Есть одна распространеннейшая клевета - де эти лефы обнимаются с революцией постольку, поскольку им легче протаскивать сквозь печать к полновымьим кассам свои произведеньица.
Сухой перечень моих боев за "Мистерию" достаточно опровергнет этот вздор.
То же было и с "150 000 000", и с "Про это", и с другими стихами. Трудностей не меньше.
Непосредственная трудность борьбы со старьем, характеризующая жизнь революционного писателя до революции, заменилась наследством этого старья - эстетической косностью. Конечно, с тем прекрасным коррективом, что в стране революции в конечном итоге побеждает не косность, а новая левая революционная вещь.
Но глотку, хватку и энергию иметь надо.
В июне этого года я поехал читать стихи в Сталино. Этот растущий город омываем железными дорогами. Станций семь подходят к нему, но каждая не ближе чем на десять - пятнадцать верст.
После стихов я возвращался мимо отбросных гор через черные поля. Не доезжая Артемовска, лопнула одна камера, проезжая Артемовск, другая. Шофер снял покрышки и поехал, подпрыгивая на голом железе колес.
Я первый раз видел, чтобы так насиловали технику.
С естественной тревогой я спросил шофера:
- Что вы делаете, товарищ?! Шофер отвечал спокойно:
- Мы не буржуи, мы как-нибудь, по-нашему, по-советскому!
У нас к искусству часто встречается такое шоферское отношение.
- Какие там лефы!
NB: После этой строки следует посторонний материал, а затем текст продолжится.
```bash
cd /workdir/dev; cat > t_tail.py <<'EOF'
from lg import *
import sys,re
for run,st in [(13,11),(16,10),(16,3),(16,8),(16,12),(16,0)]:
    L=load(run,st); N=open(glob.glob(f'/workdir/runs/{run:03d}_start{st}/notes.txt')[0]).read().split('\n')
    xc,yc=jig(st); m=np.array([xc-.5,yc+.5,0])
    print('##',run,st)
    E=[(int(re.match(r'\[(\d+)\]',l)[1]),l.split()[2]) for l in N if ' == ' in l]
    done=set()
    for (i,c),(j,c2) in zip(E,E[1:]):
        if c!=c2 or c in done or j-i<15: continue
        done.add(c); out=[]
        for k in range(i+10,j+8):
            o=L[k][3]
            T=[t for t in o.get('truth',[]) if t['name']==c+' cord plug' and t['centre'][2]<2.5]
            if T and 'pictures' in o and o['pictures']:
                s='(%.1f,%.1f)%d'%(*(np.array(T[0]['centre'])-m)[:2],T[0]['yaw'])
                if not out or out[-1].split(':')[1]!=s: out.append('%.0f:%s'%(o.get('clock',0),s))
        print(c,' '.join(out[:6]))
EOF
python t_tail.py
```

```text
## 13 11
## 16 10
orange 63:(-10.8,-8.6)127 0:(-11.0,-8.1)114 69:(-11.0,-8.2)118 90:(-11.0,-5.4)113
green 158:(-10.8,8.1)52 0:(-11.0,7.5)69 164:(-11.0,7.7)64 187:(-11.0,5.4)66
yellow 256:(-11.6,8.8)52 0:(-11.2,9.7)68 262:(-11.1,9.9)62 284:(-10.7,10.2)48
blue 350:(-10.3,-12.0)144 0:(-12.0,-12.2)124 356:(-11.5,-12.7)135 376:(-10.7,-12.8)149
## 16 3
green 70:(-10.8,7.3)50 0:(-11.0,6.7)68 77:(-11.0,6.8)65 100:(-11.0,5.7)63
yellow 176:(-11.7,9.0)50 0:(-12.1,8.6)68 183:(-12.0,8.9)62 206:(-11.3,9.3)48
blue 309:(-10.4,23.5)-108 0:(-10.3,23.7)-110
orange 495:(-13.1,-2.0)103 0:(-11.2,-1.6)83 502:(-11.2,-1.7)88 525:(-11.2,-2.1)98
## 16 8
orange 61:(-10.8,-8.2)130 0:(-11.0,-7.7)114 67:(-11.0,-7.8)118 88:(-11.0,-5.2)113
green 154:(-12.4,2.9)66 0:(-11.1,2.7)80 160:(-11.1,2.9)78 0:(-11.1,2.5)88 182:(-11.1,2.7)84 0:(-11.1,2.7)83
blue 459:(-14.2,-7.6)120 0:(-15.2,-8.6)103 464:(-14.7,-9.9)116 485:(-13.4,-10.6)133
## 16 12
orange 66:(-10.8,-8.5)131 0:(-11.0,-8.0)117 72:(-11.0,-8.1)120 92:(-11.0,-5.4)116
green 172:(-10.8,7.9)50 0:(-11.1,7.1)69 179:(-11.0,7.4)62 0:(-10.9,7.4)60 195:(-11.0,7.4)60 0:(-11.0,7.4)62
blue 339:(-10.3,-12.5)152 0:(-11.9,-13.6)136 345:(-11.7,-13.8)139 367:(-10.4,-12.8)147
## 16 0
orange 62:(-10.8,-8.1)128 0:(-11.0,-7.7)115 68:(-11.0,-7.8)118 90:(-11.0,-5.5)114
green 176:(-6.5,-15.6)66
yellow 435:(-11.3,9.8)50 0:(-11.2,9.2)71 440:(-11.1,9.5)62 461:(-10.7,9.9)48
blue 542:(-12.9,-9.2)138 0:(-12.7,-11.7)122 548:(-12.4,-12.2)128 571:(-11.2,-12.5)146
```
Где уж нам уж...
- Нам по-простому, по-советскому.
Наша победа не в опрощении, а в охвате всей сложнейшей культуры.
Меньше ахрров - больше индустриализации.
[1927]
РАСШИРЕНИЕ СЛОВЕСНОЙ БАЗЫ
До нас привыкли делить организованные слова на "прозу" и "стихи". Эти два понятия считались основными литературными категориями. Человек, "это" производящий, назывался "автором", авторы делились на поэтов и прозаиков, остальные люди были читатели, а автор с читателем связывался книгой. Читатели за книги платили деньги.
Еще были,- которые вертелись около книги, протаскивали ее или не пускали, набивали книге цену,- это критика.
Революция перепутала простенькую литературную систему.
Проза уничтожилась из-за отсутствия времени на писание и читание, из-за недоверия к выдуманному и бледности выдумки рядом с жизнью. Появились стихи, которые никто не печатал, потому что не было бумаги, за книги не платили никаких денег, но книги иногда печатались на вышедших из употребления деньгах, слава пишущих авторов заменилась славой безымянных писем и Документов, хищную критику пыталось заменить организованное распределение Центропечатей, связь с читателем через книгу стала связью голосовой, лилась через эстраду.
Организация хозяйства, поднятие его до довоенных норм, привела людей мыслящих попросту, по аналогиям к мысли ввести старые нормы и в нашу культурную Ленинградская "Звезда" в печальное начало свое с алексейтолстовской редакцией заявляла приблизительно так:
"Мы возобновляем традицию толстого журнала, прерванную революцией".